Keywords: Bone tumor, contracture, dripping candle wax, hand tumor, melorheostosis, nerve compression
How to cite this article: Alexander L. Dripping candle wax lesion of the hand. J Orthop Traumatol Rehabil 2022;14:102-4 |
Introduction | |  |
Melorheostosis is a rare, benign condition characterized by hyperostosis of cortical bone and soft-tissue contractures. It mainly involves the periosteum and endosteum of the diaphysis of cortical bone and, depending on the extent of involvement, can be monostotic, polyostotic, or monomelic.[1],[2] There have been several reports detailing its occurrence in the lower extremity but very few describing it in the hand.[3] The exact etiology of this condition is not clear. Still, two theories have been put forward – “Classic theory” based on the embryonic infection of sensory nerve inducing bony changes in the corresponding sclerotome and the “theory of mosaicism.”[2],[3] We describe this rare lesion in an unusual site in a young woman diagnosed incidentally and discuss its implications with the relevant literature review.

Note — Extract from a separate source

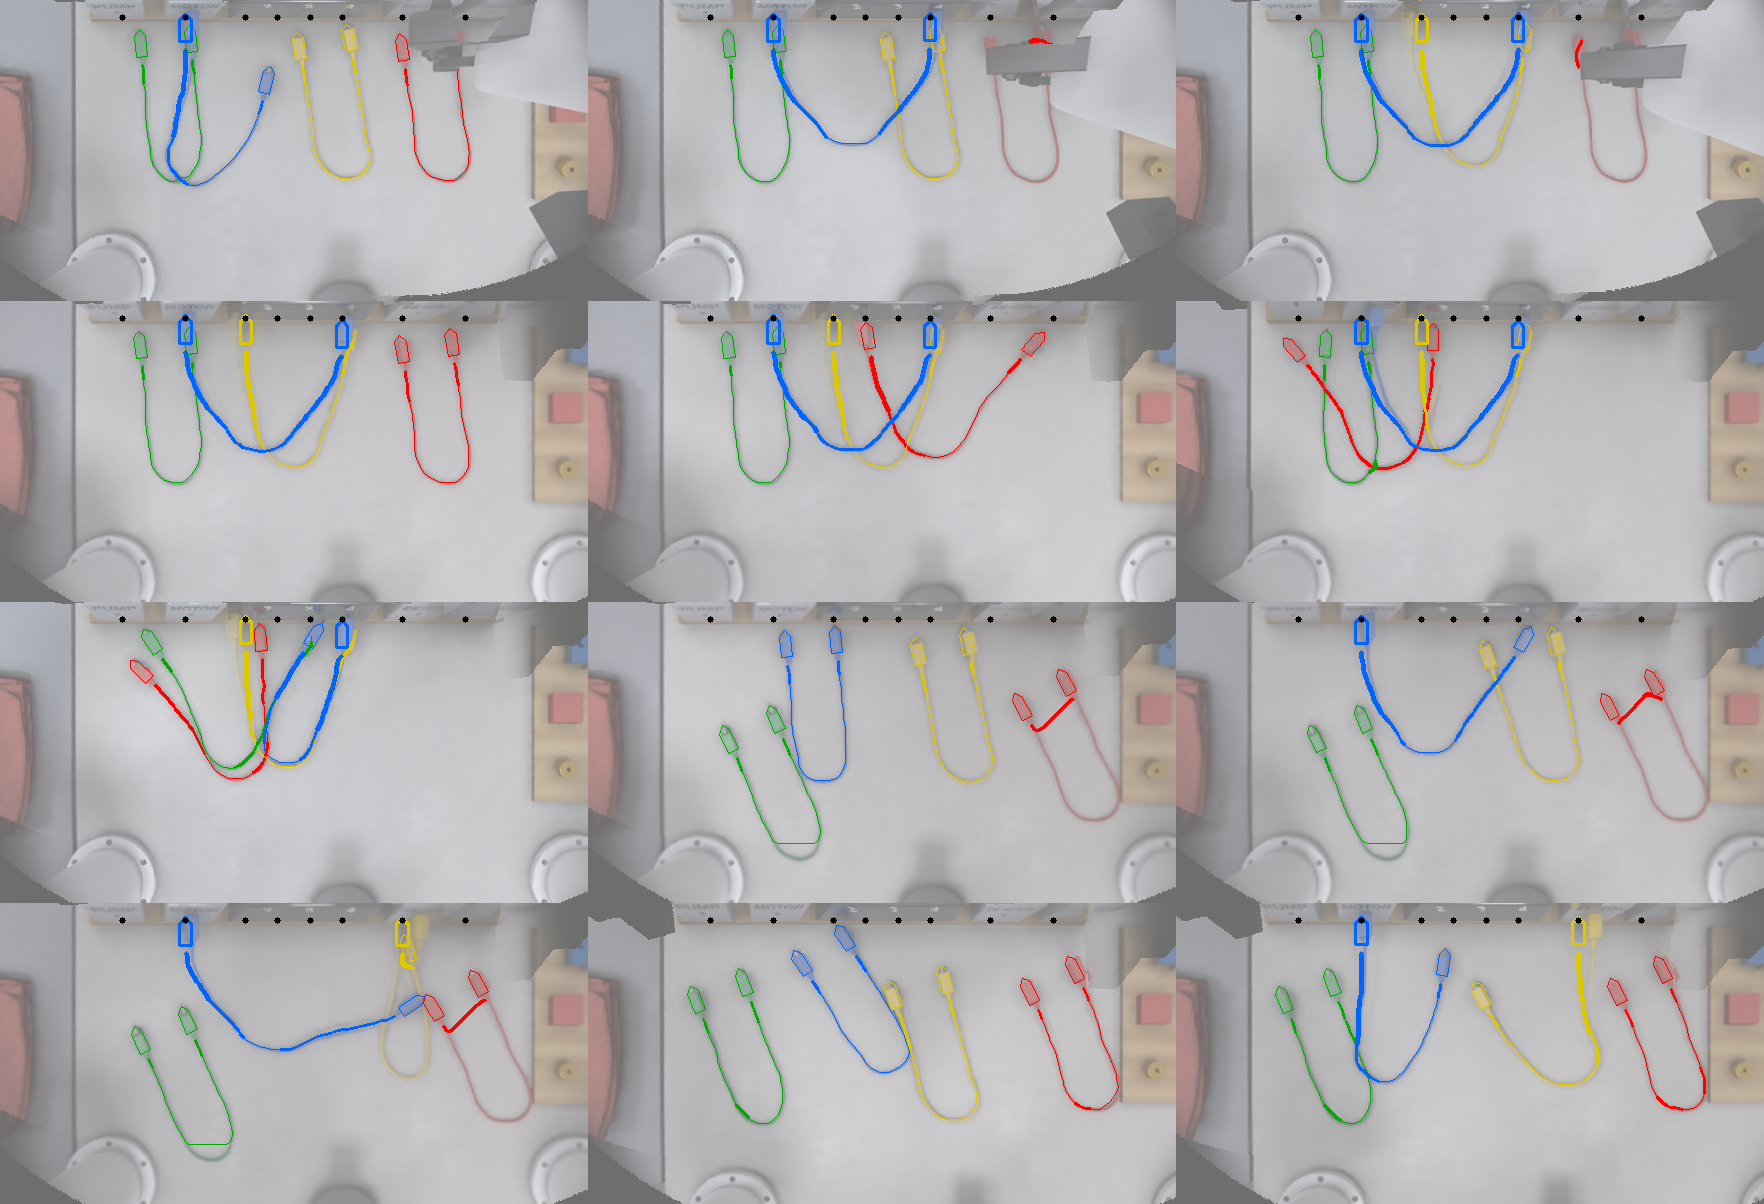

This condition is usually diagnosed incidentally and involves the bones of the vertebrae, trunk, and upper and lower extremities. It is sometimes associated with soft-tissue abnormalities such as focal and subcutaneous fibrosis, vascular malformation, neurofibromatosis, arterial aneurysms, linear scleroderma, and hemangiomas. These conditions may be the initial presenting feature.[2],[3],[4]
Case Report | |  |
A 36-year-old woman, right-hand dominant, presented with complaints of swelling of the left hand, severe pain, associated pulsatility, and a feeling of hotness/warmth in the palm. She reported no history of previous trauma or similar symptoms of the hand in the past.
On examination, there was indistinct swelling in the thenar area of size 3 cm × 2 cm, slightly warm, nontender with mild pulsatility. On thenar muscle contraction, the swelling becomes more prominent. Sensation over the thumb, index, and middle fingers was reduced compared to the right side. There was no restriction in the range of motion of fingers, and motor testing of hand muscles was grade 5.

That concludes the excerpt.